As to the steam days, which were before my time, I have a question; The steam engine came up to the concourse, did they drive them backwards towards Windsor, Portsmouth etc. or did another engine come along and connect to the other end? @davesgcr and other train nerds...
as far as main line engines are concerned, after coming in to waterloo from (say) bournemouth, they would go 'tender first' to nine elms depot where they would get another load of coal, then they would go on the turntable, thus-ish -
then run tender first to waterloo and take another train out.
depending on circumstances, either a shunting engine would remove the carriages (so they could be cleaned, and the bog water tanks re-filled) to release the loco, or the arriving loco would have to wait until the train departed.)

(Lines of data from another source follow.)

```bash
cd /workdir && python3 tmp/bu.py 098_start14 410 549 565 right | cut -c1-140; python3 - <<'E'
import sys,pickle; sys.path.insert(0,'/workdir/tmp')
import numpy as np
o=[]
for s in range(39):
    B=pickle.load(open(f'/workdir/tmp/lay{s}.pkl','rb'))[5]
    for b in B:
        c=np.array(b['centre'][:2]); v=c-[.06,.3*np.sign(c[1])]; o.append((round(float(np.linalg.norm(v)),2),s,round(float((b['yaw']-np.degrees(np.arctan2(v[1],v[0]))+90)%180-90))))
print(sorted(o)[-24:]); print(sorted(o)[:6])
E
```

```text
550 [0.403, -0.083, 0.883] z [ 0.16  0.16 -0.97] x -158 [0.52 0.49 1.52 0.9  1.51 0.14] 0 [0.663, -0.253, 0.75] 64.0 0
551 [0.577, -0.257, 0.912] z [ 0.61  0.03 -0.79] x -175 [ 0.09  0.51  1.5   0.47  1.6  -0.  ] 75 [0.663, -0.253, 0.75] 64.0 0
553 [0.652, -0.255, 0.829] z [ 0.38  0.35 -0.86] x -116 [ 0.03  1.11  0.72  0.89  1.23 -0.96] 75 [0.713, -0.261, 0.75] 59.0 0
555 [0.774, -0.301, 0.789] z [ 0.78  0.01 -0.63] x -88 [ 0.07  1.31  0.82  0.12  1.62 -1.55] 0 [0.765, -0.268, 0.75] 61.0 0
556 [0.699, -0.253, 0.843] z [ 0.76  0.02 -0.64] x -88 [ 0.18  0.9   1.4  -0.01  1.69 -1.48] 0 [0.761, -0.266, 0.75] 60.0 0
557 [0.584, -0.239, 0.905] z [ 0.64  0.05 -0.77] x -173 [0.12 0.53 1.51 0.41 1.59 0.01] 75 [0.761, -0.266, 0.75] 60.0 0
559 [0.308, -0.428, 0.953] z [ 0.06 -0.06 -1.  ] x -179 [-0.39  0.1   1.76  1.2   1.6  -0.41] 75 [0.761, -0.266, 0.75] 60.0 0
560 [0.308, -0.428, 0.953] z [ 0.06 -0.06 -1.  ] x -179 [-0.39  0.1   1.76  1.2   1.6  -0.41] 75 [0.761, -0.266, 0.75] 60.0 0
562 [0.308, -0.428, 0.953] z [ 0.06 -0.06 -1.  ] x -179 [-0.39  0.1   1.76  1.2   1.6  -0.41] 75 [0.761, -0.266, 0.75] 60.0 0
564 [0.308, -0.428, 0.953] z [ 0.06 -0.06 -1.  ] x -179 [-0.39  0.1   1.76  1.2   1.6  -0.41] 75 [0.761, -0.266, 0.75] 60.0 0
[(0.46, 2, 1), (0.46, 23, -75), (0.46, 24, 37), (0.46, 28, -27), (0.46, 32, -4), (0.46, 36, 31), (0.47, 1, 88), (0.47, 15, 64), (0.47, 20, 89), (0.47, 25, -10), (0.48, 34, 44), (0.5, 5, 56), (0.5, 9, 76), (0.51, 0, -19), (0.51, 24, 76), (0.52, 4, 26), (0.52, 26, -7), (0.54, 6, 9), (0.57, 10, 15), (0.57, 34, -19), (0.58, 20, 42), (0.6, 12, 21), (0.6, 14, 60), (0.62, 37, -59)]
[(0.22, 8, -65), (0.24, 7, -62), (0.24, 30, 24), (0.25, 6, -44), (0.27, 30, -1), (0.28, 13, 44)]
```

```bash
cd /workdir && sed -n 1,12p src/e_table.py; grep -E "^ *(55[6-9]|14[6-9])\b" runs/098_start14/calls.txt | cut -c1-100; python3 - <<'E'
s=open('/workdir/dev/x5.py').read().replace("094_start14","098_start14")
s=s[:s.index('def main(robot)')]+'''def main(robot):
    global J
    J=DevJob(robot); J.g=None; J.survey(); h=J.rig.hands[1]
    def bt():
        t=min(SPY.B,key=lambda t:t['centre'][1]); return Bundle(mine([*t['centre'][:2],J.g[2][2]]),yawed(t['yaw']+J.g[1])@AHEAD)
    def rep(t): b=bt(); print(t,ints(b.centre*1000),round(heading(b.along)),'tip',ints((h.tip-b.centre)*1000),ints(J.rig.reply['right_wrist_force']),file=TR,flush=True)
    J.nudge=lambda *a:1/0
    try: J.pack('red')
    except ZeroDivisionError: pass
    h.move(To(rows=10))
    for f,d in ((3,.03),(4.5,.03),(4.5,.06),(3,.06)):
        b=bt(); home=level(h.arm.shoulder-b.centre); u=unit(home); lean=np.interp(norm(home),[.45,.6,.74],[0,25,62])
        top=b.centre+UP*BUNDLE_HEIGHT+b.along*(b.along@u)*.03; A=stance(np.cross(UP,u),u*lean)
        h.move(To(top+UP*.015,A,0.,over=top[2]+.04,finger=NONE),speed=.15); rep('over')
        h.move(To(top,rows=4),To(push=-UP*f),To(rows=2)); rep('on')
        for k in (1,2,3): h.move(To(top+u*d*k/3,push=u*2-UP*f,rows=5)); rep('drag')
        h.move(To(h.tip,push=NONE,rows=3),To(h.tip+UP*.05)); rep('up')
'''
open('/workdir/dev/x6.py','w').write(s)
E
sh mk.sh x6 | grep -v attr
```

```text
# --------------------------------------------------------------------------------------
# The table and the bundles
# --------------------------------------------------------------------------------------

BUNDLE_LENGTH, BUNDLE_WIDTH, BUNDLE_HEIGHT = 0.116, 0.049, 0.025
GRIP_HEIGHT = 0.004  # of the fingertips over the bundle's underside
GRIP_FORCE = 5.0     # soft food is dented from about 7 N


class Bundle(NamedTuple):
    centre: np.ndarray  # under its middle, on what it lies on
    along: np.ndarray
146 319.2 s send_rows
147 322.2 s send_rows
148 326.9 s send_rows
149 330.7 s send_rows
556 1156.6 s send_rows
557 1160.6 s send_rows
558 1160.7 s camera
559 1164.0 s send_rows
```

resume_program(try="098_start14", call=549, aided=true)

waterloo did have a turntable - see
1951 OS map - but it looks possibly a bit small for a full size loco, and was probably only used by locos on suburban trains (most of the inner suburban lines from waterloo went electric between the 20s and the 1939 war)
'push pull' operation of steam trains (where the train was driven from the front but the loco was still at the back) was restricted to quite short trains on branch lines, as in this example on the westerham branch
even in to the BR diesel / electric locomotive era, push-pull operation was quite a rarity, it was used on the bournemouth-weymouth line from the late 60s, when they electrified only as far as Bournemouth -
the diesel loco here is pushing the un-powered trailer set, the driver is in a cab in the front carriage. the un-powered bit was pushed from waterloo to bournemouth by an electric unit.
full on main line push-pull operation didn't really happen in the UK until the mid 80s on the Glasgow-Edinburgh line.